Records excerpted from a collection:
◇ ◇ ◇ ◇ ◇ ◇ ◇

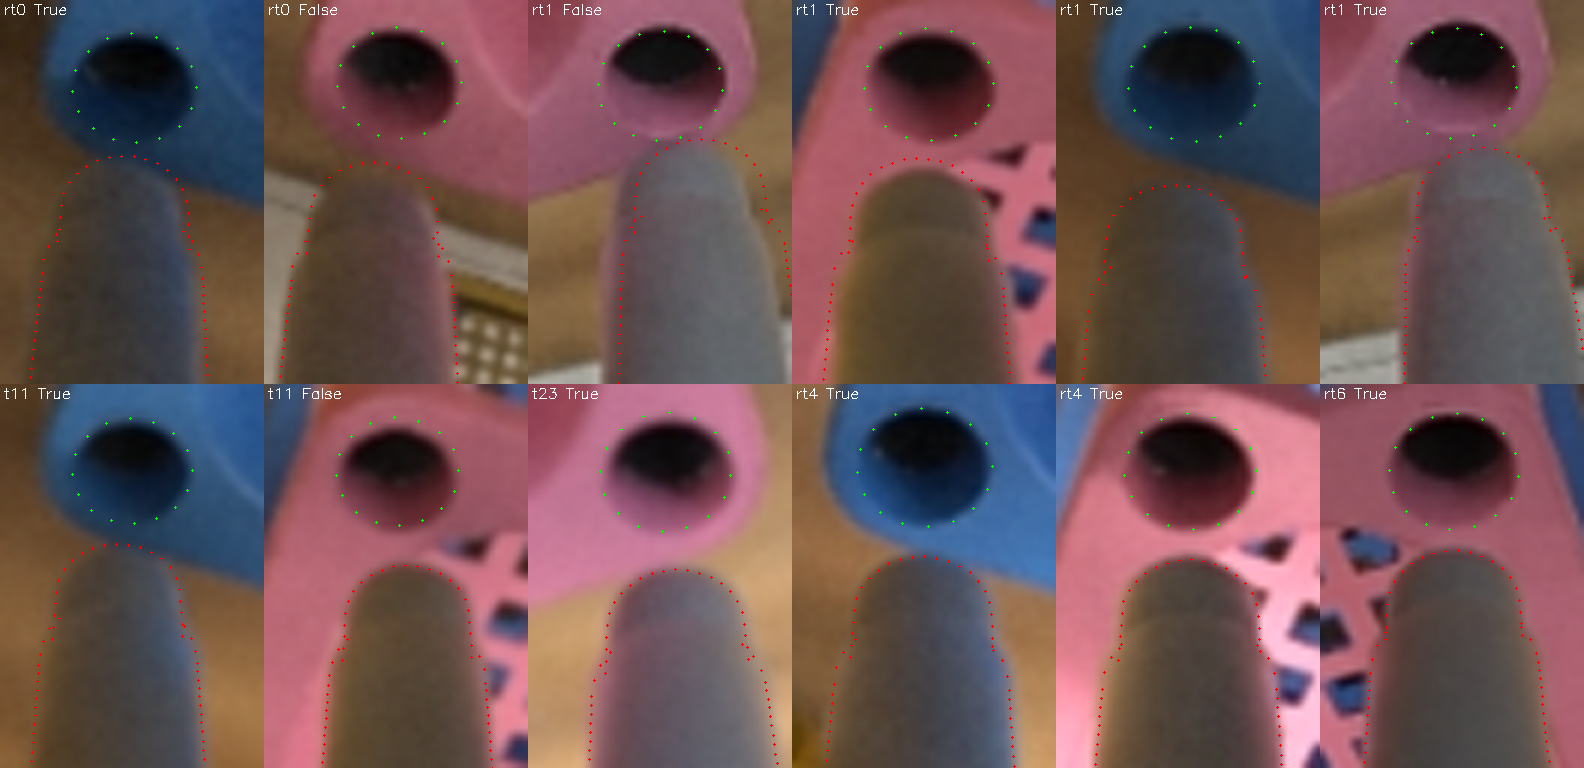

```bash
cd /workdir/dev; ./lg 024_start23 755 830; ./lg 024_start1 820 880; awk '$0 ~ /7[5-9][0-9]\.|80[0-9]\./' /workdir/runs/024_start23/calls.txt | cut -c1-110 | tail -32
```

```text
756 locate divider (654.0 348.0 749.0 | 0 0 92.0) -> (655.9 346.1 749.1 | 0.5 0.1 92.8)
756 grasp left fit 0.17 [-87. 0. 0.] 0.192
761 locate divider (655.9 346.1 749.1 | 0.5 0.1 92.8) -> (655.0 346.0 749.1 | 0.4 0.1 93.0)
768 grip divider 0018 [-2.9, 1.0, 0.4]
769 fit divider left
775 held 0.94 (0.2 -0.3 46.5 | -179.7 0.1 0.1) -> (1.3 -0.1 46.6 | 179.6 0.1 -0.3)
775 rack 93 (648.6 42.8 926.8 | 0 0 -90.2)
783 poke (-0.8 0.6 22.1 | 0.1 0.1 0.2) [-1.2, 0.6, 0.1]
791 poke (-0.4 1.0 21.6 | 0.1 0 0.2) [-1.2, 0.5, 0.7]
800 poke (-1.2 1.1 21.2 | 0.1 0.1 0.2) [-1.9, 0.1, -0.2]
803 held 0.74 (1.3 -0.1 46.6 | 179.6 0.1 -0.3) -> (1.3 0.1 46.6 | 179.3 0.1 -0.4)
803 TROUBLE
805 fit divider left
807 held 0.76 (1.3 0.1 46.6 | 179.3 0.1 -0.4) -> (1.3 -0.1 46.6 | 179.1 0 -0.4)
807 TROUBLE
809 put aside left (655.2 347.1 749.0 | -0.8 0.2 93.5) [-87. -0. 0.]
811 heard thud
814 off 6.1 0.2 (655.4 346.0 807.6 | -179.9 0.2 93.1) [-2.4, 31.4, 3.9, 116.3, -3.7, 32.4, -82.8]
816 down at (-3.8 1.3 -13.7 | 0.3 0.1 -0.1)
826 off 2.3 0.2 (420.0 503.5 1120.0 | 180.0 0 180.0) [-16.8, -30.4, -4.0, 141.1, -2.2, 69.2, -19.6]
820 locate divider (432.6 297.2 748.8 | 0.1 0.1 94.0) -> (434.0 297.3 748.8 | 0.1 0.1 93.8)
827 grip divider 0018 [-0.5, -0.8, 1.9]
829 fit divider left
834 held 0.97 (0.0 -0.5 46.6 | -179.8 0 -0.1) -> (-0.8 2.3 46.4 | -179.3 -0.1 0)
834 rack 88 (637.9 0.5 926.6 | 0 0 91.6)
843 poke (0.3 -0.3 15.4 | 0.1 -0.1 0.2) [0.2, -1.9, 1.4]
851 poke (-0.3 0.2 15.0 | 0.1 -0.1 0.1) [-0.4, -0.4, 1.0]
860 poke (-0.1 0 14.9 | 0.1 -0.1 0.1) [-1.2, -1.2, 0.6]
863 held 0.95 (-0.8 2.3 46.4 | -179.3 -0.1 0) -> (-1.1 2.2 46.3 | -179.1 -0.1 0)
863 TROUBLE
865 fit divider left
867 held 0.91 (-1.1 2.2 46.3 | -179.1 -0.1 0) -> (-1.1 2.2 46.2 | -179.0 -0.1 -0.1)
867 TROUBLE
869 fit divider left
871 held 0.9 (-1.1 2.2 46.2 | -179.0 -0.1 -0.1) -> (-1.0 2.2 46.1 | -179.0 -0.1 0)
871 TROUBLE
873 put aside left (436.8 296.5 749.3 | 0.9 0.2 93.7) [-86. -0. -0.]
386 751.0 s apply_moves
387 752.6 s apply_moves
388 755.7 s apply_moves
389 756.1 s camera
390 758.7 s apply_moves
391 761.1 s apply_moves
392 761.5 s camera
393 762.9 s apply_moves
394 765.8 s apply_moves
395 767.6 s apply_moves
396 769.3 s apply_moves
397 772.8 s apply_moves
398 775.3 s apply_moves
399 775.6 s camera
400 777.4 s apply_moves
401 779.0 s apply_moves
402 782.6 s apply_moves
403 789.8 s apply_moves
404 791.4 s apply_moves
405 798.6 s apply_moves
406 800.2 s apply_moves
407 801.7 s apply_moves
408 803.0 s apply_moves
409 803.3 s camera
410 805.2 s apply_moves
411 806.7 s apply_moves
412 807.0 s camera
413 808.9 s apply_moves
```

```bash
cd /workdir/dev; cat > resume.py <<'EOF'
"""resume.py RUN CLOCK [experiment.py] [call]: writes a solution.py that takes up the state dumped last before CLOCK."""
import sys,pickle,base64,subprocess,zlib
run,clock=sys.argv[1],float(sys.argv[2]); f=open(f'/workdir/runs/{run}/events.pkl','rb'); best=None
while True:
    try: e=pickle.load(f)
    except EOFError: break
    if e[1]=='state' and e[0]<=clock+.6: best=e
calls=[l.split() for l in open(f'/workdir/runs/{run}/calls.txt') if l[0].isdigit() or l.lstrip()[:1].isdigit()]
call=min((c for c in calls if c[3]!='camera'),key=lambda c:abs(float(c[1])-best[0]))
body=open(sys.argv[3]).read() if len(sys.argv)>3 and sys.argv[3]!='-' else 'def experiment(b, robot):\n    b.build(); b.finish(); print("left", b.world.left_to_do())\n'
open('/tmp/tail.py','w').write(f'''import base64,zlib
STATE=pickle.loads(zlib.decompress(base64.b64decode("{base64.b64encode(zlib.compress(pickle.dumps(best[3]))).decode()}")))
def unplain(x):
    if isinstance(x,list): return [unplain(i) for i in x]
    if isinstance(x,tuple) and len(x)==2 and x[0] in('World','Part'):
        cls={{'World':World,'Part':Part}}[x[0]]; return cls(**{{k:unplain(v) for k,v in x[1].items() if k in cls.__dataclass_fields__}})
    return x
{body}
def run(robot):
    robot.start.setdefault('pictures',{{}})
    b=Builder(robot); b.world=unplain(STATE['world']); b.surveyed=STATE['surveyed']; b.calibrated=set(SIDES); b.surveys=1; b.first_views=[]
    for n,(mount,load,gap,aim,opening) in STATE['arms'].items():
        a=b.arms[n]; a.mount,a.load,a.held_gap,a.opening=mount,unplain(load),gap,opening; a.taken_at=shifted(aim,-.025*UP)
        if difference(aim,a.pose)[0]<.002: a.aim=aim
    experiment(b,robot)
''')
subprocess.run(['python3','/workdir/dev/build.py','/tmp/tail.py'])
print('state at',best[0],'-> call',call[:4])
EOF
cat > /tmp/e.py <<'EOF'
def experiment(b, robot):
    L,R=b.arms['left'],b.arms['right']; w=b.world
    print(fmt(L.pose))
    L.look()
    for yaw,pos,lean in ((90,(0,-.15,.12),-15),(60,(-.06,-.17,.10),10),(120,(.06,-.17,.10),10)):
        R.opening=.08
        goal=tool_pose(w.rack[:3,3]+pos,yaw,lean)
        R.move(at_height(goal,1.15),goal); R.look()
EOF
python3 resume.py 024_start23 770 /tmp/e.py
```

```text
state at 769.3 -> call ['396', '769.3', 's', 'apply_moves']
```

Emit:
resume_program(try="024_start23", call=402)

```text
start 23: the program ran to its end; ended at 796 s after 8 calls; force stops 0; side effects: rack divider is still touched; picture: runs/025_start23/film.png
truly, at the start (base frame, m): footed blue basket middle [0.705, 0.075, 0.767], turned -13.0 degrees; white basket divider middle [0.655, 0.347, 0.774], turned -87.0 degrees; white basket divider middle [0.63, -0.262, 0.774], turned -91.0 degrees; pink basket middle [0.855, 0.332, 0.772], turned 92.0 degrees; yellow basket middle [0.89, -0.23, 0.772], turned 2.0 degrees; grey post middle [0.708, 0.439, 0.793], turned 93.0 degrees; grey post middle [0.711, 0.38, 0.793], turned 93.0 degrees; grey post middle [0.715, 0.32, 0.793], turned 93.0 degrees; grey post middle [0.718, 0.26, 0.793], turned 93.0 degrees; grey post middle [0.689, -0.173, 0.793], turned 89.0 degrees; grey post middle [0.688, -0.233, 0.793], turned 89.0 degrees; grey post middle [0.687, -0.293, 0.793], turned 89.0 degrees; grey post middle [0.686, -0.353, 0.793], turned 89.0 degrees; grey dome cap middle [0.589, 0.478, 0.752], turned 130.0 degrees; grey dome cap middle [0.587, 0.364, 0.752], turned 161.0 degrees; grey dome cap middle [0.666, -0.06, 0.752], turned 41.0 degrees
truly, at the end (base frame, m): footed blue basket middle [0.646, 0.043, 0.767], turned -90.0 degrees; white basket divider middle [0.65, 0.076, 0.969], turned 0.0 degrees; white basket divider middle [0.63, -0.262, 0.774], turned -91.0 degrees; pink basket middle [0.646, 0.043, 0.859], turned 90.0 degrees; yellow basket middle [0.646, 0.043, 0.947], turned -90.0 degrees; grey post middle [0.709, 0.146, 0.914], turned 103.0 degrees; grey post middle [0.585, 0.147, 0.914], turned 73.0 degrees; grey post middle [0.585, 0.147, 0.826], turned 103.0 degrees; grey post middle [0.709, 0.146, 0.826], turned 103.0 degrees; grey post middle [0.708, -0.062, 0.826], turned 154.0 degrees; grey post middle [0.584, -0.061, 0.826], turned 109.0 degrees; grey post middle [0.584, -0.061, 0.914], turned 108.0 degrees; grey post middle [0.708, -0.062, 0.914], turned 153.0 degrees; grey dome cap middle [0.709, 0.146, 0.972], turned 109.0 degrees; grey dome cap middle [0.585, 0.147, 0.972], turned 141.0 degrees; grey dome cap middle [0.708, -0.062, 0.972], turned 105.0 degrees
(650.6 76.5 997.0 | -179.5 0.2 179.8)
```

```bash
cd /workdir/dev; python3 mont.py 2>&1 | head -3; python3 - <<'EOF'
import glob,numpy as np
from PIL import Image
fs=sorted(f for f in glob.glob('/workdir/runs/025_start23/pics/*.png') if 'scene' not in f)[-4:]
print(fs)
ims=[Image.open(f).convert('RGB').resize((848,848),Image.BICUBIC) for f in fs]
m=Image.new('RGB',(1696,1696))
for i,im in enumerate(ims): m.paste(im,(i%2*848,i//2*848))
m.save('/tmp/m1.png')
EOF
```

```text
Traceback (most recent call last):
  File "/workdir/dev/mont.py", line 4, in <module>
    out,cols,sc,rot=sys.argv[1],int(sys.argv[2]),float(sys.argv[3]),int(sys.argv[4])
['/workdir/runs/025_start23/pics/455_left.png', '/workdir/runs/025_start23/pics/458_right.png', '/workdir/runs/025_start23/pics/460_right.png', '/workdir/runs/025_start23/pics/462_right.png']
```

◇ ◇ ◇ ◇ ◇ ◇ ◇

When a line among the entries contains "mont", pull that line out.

cd /workdir/dev; python3 mont.py 2>&1 | head -3; python3 - <<'EOF'
  File "/workdir/dev/mont.py", line 4, in <module>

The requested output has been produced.